«(…) Ele não respondeu. Nem sequer piscou. Ele me lembrava um personagem que havia sido transformado em pedra. Que feitiço poderia libertá-lo? Porquê agora?, perguntei. Essa era a minha arma secreta. A pergunta que sempre faço a meus pacientes na primeira visita. Preciso saber por que eles estão motivados a mudar. Porque hoje, entre todos os dias, eles querem começar a trabalhar comigo? Porque hoje é diferente de ontem, da semana passada ou do ano passado? Porque é diferente de amanhã? Às vezes, a dor nos empurra e às vezes, a esperança nos puxa. Perguntar Porquê agora? não é apenas fazer uma pergunta, é perguntar tudo. Um dos olhos dele se fechou momentaneamente, mas ele não disse nada. Conte-me porque está aqui, tentei novamente. Ele continuou mudo. Senti meu corpo ficar tenso e ser tomado por uma onda de incerteza e pela consciência das ténues e decisivas encruzilhadas onde nos encontrávamos: dois seres humanos cara a cara, ambos vulneráveis, ambos correndo riscos enquanto nos esforçávamos para dar nome à angústia e descobrir sua cura. Jason não havia chegado com uma indicação oficial. Aparentemente viera ao meu consultório por conta própria. Mas eu sabia, por experiência pessoal e clínica, que mesmo quando a pessoa decide se curar, pode permanecer travada durante anos.
Considerando
a gravidade dos sintomas que ele exibia, se eu não fosse capaz de fazê-lo
falar, minha única alternativa seria recomendá-lo a meu colega, o psiquiatra
chefe do Centro Médico do Exército William Beaumont, onde fiz o meu doutoramento.
O Dr. Harold Kolmer diagnosticaria a catatonia de Jason, o internaria e
provavelmente receitaria um medicamento antipsicótico, como o Haldol. Imaginei
Jason numa camisola de hospital, os olhos ainda vidrados e o corpo, naquele
momento tão tenso, retorcendo-se em convulsões devido aos espasmos musculares
muitas vezes provocados pelos remédios prescritos para controlar a psicose.
Confio totalmente no conhecimento de meus colegas psiquiatras e sou grata aos
medicamentos que salvam vidas, mas não gosto de pular directo para o internamento
se houver qualquer chance de sucesso com uma intervenção terapêutica. Eu temia
que, se recomendasse internamento e medicação para Jason sem primeiro explorar
outras opções, ele trocaria um tipo de entorpecimento por outro. Os membros
paralisados ganhariam movimentos involuntários da discinesia, uma espécie de
dança descoordenada
de tiques e movimentos repetitivos que acontece quando o sistema nervoso envia
o sinal para o corpo se mover sem a permissão da mente. O sofrimento dele, não
importava a causa, poderia ser silenciado, mas não resolvido, pelas drogas.
Talvez ele viesse a sentir-se melhor, ou sentir menos, o que muitas vezes
confundimos com a sensação de melhorar, mas não ficaria curado.
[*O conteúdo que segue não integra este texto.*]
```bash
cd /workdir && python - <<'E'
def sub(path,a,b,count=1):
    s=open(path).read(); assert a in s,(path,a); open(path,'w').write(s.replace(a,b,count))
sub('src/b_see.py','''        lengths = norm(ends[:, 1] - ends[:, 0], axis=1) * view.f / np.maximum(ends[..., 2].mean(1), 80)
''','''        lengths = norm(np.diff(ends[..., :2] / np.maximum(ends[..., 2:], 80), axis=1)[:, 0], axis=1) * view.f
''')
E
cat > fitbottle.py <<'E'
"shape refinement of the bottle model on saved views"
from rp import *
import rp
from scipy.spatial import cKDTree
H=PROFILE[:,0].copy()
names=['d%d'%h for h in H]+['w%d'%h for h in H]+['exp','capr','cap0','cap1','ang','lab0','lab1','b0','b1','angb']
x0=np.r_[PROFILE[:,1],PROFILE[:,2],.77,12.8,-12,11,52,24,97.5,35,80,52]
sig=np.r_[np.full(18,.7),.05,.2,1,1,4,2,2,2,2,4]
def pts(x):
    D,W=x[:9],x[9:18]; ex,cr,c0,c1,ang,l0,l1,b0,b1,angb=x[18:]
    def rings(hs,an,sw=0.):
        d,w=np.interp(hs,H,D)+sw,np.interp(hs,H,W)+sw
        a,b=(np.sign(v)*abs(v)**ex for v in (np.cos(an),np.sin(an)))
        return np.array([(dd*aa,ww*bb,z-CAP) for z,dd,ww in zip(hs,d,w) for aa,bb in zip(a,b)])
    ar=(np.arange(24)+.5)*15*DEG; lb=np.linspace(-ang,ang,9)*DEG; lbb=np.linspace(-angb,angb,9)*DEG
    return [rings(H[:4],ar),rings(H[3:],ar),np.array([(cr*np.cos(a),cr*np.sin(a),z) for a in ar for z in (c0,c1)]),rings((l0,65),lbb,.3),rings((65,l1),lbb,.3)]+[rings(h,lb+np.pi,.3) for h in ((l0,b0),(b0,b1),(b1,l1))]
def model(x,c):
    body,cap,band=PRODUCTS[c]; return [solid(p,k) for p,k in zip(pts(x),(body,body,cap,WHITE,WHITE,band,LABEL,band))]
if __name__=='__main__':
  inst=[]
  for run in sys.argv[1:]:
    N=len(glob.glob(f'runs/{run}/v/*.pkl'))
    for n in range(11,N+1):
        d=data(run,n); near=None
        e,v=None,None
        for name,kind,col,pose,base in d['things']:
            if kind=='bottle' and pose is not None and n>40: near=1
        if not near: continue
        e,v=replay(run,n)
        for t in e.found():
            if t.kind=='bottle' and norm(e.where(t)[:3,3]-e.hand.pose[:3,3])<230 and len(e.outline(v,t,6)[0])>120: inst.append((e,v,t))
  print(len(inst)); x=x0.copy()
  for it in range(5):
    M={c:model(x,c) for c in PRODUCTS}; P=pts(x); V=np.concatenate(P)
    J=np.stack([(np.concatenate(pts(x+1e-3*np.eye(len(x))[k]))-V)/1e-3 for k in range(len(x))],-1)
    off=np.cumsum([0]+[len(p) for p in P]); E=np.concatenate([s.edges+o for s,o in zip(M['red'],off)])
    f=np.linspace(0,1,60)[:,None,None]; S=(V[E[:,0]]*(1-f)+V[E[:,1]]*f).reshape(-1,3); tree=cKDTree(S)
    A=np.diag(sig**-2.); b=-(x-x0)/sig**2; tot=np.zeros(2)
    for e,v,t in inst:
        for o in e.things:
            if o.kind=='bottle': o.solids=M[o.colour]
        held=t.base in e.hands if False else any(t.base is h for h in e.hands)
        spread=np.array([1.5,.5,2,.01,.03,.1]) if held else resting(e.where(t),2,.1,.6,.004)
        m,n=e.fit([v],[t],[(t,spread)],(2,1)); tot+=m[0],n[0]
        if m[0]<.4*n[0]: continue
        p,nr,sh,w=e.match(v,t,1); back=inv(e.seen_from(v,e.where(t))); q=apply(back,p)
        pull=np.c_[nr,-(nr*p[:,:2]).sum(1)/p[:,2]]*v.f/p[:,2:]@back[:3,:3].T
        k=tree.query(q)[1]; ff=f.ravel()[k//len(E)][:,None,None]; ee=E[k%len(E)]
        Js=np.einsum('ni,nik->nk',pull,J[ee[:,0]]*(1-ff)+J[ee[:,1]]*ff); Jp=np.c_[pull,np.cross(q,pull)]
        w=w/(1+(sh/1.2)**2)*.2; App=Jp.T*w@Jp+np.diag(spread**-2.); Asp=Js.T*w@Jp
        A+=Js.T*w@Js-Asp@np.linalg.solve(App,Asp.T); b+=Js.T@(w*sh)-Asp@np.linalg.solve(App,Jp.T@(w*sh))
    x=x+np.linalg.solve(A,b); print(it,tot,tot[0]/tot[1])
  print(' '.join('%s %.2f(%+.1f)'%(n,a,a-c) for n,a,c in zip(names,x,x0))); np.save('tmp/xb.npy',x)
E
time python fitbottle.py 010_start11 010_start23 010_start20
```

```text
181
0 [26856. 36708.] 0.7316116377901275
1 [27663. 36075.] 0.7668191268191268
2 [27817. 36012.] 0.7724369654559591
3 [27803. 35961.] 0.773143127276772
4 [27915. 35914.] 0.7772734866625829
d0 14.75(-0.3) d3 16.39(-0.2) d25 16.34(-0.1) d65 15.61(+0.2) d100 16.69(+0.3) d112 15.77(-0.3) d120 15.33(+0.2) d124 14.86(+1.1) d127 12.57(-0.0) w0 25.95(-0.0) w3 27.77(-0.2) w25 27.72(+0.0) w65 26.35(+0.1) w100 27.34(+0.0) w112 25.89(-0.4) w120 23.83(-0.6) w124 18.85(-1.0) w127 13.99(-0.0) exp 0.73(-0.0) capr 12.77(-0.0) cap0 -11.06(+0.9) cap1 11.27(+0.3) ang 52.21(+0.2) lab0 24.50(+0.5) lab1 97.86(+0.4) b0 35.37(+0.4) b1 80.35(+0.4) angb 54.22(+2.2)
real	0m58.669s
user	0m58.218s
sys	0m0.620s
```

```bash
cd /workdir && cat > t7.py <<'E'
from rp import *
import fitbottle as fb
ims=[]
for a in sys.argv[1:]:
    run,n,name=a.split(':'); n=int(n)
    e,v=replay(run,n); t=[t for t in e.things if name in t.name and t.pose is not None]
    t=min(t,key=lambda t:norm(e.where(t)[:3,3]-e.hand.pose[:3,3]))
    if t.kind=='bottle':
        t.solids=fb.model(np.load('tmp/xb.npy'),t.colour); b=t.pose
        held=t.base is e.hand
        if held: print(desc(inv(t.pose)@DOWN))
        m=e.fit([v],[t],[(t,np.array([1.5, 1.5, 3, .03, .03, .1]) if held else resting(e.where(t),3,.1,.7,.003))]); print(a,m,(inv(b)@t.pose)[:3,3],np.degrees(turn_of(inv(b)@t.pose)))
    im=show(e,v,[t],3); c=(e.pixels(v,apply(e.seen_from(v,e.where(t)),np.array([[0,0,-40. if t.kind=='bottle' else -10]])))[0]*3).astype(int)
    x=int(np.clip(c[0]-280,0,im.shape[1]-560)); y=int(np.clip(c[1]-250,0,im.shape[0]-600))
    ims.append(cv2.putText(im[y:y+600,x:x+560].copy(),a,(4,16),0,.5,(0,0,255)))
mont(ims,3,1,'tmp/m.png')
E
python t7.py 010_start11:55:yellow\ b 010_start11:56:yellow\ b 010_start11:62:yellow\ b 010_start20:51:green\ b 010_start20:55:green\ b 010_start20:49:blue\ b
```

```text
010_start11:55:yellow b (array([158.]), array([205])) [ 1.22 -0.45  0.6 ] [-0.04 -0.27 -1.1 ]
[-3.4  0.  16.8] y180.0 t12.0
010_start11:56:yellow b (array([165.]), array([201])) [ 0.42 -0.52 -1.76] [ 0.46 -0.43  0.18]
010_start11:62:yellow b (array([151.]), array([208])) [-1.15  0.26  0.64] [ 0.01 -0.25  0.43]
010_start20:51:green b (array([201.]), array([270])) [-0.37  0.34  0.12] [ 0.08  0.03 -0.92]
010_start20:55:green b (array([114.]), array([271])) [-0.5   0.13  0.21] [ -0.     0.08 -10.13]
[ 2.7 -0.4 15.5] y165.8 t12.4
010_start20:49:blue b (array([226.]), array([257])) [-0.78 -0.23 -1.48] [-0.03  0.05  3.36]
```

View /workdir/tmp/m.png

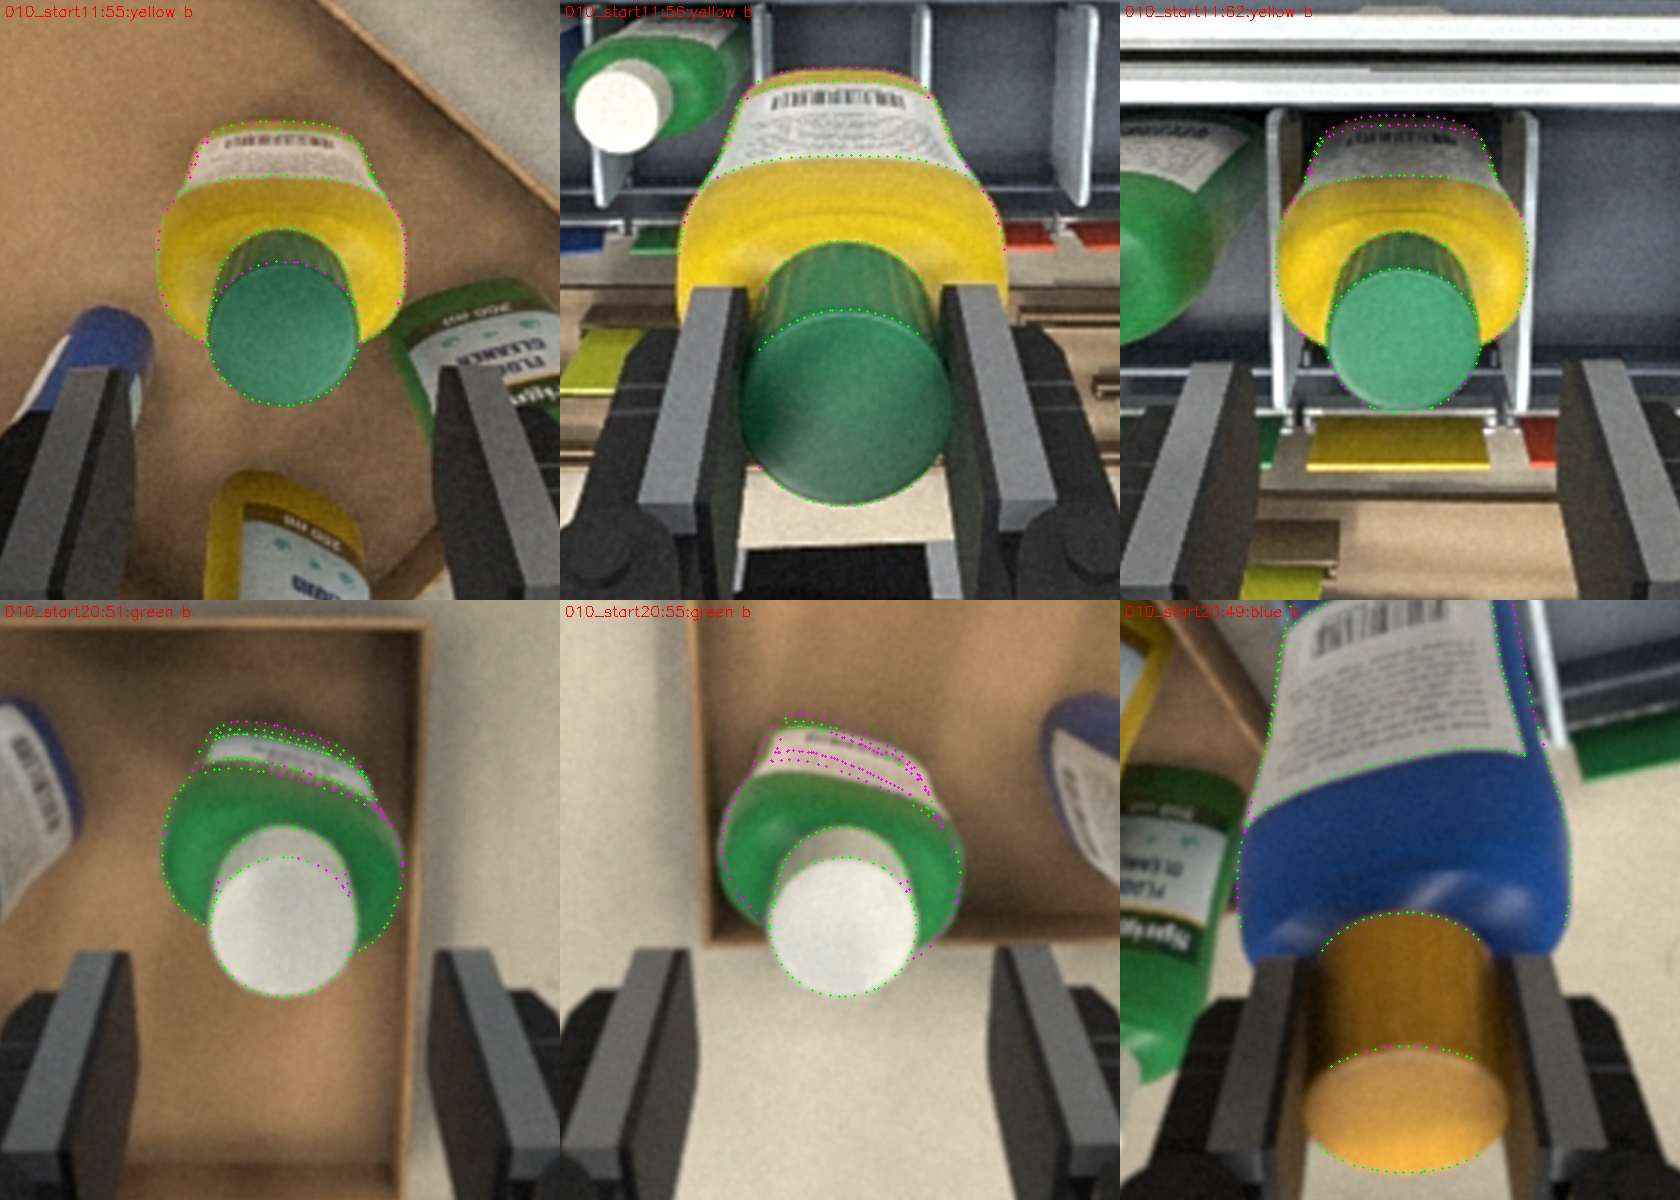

E agora? Eu pensava enquanto os minutos se
arrastavam pesados e Jason continuava sentado estático em meu sofá. Ele estava
ali porque queria, mas ainda assim permanecia aprisionado. Eu tinha apenas uma
hora. Uma oportunidade. Conseguiria fazê-lo se abrir? Conseguiria ajudá-lo a
anular o potencial violento que eu sentia tão vividamente como o vento do ar condicionado
na minha pele? Conseguiria mostrar para ele que, quaisquer que fossem seu
problema e sua dor, ele já possuía a chave para a própria liberdade? Na época,
eu não tinha como saber que, se fracassasse em fazer Jason falar naquele dia,
um destino bem pior do que um quarto de hospital o aguardava: uma vida numa
prisão de verdade, provavelmente no corredor da morte. Na época, eu só sabia
que precisava tentar. Enquanto analisava Jason, entendi que para alcançá-lo não
poderia apelar para os sentimentos. Devia usar uma linguagem mais confortável e
familiar para alguém das Forças Armadas. Eu devia dar ordens. Minha única esperança
de destravá-lo era fazer com que o sangue circulasse pelo seu corpo. Vamos dar
uma caminhada, falei. Não perguntei. Dei a ordem. Capitão, vamos levar Tess ao
parque. Agora. Jason pareceu entrar em pânico por um momento. Lá estava uma mulher,
uma estranha, falando com um pesado sotaque húngaro e dizendo a ele o que
fazer. Vi que ele olhou ao redor, como se estivesse pensando Como faço para
sair daqui?. Mas ele era um bom soldado. Ficou de pé. Sim, senhora, respondeu. Sim,
senhora». In Edith Eva Eger, A Bailarina de
Auschwitz, 2017, Editora Desassossego, 2018, ISBN 978-989-889-218-8.